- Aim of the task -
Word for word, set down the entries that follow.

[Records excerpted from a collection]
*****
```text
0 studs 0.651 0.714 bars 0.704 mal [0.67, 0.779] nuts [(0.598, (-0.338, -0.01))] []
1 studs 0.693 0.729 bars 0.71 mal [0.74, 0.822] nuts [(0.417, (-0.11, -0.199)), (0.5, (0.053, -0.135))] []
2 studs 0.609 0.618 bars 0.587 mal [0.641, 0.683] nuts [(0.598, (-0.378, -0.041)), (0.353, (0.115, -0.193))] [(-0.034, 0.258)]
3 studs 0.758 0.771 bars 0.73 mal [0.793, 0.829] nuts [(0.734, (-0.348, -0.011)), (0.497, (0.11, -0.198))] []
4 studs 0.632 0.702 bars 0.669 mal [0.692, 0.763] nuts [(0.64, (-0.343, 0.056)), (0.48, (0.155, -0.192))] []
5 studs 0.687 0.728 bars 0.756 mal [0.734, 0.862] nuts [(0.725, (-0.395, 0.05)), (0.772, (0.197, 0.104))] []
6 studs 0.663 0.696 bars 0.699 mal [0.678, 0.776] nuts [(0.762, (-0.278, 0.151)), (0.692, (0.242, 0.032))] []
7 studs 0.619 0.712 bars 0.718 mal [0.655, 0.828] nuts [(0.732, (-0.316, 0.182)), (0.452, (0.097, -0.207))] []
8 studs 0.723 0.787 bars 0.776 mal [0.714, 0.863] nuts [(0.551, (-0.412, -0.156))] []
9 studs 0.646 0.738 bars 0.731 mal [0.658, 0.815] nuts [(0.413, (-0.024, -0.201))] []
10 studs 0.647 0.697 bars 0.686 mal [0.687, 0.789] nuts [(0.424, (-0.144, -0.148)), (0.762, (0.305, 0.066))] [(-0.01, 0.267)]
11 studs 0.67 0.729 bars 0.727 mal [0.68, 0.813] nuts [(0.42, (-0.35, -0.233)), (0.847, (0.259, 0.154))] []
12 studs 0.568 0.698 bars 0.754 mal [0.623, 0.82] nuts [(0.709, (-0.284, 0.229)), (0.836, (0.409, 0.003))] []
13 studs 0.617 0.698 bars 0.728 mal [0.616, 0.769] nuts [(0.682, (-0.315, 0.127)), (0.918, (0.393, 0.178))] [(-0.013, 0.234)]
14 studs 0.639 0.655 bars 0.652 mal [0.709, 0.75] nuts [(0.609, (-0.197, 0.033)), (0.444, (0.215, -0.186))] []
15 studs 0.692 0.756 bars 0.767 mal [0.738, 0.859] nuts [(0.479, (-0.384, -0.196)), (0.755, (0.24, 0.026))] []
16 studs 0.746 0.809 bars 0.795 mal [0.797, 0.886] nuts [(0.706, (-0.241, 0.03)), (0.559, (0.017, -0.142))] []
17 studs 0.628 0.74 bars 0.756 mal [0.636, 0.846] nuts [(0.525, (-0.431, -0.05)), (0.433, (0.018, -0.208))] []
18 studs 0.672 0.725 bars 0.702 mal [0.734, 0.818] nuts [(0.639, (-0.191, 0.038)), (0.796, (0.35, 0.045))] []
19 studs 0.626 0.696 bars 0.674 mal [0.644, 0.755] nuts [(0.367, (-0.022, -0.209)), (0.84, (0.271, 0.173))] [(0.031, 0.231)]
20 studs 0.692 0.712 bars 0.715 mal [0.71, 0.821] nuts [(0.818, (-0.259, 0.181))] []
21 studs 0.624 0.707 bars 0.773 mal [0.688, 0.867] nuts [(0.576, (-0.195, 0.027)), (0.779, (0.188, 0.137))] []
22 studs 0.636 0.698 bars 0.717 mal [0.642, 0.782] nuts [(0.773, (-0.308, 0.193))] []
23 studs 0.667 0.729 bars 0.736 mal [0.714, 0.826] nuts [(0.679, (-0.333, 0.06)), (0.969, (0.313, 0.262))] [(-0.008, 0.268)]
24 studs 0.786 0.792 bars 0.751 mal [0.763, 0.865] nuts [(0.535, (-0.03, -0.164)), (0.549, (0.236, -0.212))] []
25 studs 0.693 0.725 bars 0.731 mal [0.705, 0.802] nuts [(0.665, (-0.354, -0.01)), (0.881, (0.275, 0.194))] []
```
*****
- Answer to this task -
```text
0 studs 0.651 0.714 bars 0.704 mal [0.67, 0.779] nuts [(0.598, (-0.338, -0.01))] []
1 studs 0.693 0.729 bars 0.71 mal [0.74, 0.822] nuts [(0.417, (-0.11, -0.199)), (0.5, (0.053, -0.135))] []
2 studs 0.609 0.618 bars 0.587 mal [0.641, 0.683] nuts [(0.598, (-0.378, -0.041)), (0.353, (0.115, -0.193))] [(-0.034, 0.258)]
3 studs 0.758 0.771 bars 0.73 mal [0.793, 0.829] nuts [(0.734, (-0.348, -0.011)), (0.497, (0.11, -0.198))] []
4 studs 0.632 0.702 bars 0.669 mal [0.692, 0.763] nuts [(0.64, (-0.343, 0.056)), (0.48, (0.155, -0.192))] []
5 studs 0.687 0.728 bars 0.756 mal [0.734, 0.862] nuts [(0.725, (-0.395, 0.05)), (0.772, (0.197, 0.104))] []
6 studs 0.663 0.696 bars 0.699 mal [0.678, 0.776] nuts [(0.762, (-0.278, 0.151)), (0.692, (0.242, 0.032))] []
7 studs 0.619 0.712 bars 0.718 mal [0.655, 0.828] nuts [(0.732, (-0.316, 0.182)), (0.452, (0.097, -0.207))] []
8 studs 0.723 0.787 bars 0.776 mal [0.714, 0.863] nuts [(0.551, (-0.412, -0.156))] []
9 studs 0.646 0.738 bars 0.731 mal [0.658, 0.815] nuts [(0.413, (-0.024, -0.201))] []
10 studs 0.647 0.697 bars 0.686 mal [0.687, 0.789] nuts [(0.424, (-0.144, -0.148)), (0.762, (0.305, 0.066))] [(-0.01, 0.267)]
11 studs 0.67 0.729 bars 0.727 mal [0.68, 0.813] nuts [(0.42, (-0.35, -0.233)), (0.847, (0.259, 0.154))] []
12 studs 0.568 0.698 bars 0.754 mal [0.623, 0.82] nuts [(0.709, (-0.284, 0.229)), (0.836, (0.409, 0.003))] []
13 studs 0.617 0.698 bars 0.728 mal [0.616, 0.769] nuts [(0.682, (-0.315, 0.127)), (0.918, (0.393, 0.178))] [(-0.013, 0.234)]
14 studs 0.639 0.655 bars 0.652 mal [0.709, 0.75] nuts [(0.609, (-0.197, 0.033)), (0.444, (0.215, -0.186))] []
15 studs 0.692 0.756 bars 0.767 mal [0.738, 0.859] nuts [(0.479, (-0.384, -0.196)), (0.755, (0.24, 0.026))] []
16 studs 0.746 0.809 bars 0.795 mal [0.797, 0.886] nuts [(0.706, (-0.241, 0.03)), (0.559, (0.017, -0.142))] []
17 studs 0.628 0.74 bars 0.756 mal [0.636, 0.846] nuts [(0.525, (-0.431, -0.05)), (0.433, (0.018, -0.208))] []
18 studs 0.672 0.725 bars 0.702 mal [0.734, 0.818] nuts [(0.639, (-0.191, 0.038)), (0.796, (0.35, 0.045))] []
19 studs 0.626 0.696 bars 0.674 mal [0.644, 0.755] nuts [(0.367, (-0.022, -0.209)), (0.84, (0.271, 0.173))] [(0.031, 0.231)]
20 studs 0.692 0.712 bars 0.715 mal [0.71, 0.821] nuts [(0.818, (-0.259, 0.181))] []
21 studs 0.624 0.707 bars 0.773 mal [0.688, 0.867] nuts [(0.576, (-0.195, 0.027)), (0.779, (0.188, 0.137))] []
22 studs 0.636 0.698 bars 0.717 mal [0.642, 0.782] nuts [(0.773, (-0.308, 0.193))] []
23 studs 0.667 0.729 bars 0.736 mal [0.714, 0.826] nuts [(0.679, (-0.333, 0.06)), (0.969, (0.313, 0.262))] [(-0.008, 0.268)]
24 studs 0.786 0.792 bars 0.751 mal [0.763, 0.865] nuts [(0.535, (-0.03, -0.164)), (0.549, (0.236, -0.212))] []
25 studs 0.693 0.725 bars 0.731 mal [0.705, 0.802] nuts [(0.665, (-0.354, -0.01)), (0.881, (0.275, 0.194))] []
```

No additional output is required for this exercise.